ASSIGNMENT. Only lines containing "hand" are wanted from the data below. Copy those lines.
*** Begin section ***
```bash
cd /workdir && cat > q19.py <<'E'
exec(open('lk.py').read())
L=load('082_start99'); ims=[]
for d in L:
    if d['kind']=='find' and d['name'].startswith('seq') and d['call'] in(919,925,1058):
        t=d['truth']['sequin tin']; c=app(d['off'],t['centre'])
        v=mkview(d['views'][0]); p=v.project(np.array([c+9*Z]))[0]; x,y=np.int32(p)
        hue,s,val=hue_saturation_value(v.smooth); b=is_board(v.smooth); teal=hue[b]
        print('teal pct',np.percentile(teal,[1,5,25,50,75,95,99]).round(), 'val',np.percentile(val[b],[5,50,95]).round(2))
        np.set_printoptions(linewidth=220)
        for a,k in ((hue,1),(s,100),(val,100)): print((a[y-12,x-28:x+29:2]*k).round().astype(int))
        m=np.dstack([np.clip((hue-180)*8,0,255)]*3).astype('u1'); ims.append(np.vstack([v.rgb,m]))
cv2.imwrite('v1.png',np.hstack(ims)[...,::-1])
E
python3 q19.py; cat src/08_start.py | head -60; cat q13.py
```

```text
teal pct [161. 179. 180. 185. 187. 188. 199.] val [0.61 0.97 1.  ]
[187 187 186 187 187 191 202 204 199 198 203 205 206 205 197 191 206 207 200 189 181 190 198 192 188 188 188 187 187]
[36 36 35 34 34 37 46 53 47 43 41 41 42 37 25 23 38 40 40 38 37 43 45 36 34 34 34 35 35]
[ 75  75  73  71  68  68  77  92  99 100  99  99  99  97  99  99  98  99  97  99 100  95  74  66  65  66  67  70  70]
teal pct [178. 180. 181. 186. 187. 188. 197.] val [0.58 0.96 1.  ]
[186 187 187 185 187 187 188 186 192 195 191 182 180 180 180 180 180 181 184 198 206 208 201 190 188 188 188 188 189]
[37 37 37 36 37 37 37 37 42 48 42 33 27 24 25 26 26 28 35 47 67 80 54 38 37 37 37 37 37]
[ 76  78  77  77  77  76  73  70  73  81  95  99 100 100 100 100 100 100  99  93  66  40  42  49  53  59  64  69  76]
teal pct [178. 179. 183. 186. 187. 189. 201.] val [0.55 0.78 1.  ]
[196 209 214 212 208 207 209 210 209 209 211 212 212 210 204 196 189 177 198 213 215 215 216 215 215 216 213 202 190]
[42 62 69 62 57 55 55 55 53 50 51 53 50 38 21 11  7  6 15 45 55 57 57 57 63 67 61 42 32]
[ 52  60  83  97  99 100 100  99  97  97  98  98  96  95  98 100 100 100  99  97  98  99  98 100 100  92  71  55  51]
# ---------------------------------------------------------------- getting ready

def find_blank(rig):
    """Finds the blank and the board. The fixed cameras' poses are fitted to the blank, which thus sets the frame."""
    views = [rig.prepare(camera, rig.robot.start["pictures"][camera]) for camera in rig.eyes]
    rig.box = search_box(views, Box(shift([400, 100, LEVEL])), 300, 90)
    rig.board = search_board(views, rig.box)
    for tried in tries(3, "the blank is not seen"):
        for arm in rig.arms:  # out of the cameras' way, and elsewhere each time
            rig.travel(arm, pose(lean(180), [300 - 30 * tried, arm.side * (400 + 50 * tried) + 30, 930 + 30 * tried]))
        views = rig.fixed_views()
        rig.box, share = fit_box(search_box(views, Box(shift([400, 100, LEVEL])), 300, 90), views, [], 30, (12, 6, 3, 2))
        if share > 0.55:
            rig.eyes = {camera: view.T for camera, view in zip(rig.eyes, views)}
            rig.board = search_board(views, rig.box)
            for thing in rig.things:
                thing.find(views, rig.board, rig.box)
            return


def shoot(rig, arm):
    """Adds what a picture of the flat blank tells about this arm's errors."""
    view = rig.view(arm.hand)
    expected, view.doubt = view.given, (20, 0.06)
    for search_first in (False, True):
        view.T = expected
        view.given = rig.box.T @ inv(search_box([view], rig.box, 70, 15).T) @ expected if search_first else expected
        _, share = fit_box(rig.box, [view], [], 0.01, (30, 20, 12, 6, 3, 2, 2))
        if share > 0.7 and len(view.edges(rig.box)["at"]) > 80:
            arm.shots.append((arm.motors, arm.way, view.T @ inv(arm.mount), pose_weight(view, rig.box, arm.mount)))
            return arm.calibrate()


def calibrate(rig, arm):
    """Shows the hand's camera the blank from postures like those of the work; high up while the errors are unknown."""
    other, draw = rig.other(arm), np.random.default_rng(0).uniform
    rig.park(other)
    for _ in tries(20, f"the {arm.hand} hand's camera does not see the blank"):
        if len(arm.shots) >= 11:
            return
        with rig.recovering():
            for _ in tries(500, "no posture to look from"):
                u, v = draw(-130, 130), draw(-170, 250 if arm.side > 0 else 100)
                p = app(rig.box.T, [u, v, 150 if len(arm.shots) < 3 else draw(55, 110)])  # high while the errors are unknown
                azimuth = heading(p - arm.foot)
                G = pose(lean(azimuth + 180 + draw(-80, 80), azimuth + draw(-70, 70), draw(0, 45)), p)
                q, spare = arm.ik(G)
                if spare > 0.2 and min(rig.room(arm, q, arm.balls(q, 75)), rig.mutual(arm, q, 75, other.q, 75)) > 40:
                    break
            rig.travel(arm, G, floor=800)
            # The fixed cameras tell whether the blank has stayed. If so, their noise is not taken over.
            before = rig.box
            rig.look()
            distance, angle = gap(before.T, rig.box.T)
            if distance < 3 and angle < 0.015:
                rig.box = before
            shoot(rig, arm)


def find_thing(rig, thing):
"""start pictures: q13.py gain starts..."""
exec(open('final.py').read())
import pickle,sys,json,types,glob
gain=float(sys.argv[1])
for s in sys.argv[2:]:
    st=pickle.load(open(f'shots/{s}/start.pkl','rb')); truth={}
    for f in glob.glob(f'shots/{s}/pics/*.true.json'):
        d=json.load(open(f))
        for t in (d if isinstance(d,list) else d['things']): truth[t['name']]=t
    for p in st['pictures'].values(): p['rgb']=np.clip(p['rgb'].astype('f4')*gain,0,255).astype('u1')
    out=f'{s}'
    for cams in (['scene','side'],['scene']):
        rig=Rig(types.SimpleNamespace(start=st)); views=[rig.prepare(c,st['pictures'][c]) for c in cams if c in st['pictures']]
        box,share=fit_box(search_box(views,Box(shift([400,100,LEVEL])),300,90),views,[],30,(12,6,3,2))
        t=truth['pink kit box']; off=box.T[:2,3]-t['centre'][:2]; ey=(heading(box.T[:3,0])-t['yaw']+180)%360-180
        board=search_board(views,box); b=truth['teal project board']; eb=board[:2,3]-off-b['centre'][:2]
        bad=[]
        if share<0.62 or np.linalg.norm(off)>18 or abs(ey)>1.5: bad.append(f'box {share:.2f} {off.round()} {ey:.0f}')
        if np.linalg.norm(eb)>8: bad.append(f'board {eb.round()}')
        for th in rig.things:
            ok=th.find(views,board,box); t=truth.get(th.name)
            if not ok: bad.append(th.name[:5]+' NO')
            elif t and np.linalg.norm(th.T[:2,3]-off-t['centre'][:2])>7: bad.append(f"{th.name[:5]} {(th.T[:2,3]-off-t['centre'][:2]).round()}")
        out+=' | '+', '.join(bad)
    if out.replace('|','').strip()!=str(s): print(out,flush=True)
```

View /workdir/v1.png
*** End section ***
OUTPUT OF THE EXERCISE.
    view = rig.view(arm.hand)
    """Shows the hand's camera the blank from postures like those of the work; high up while the errors are unknown."""
    for _ in tries(20, f"the {arm.hand} hand's camera does not see the blank"):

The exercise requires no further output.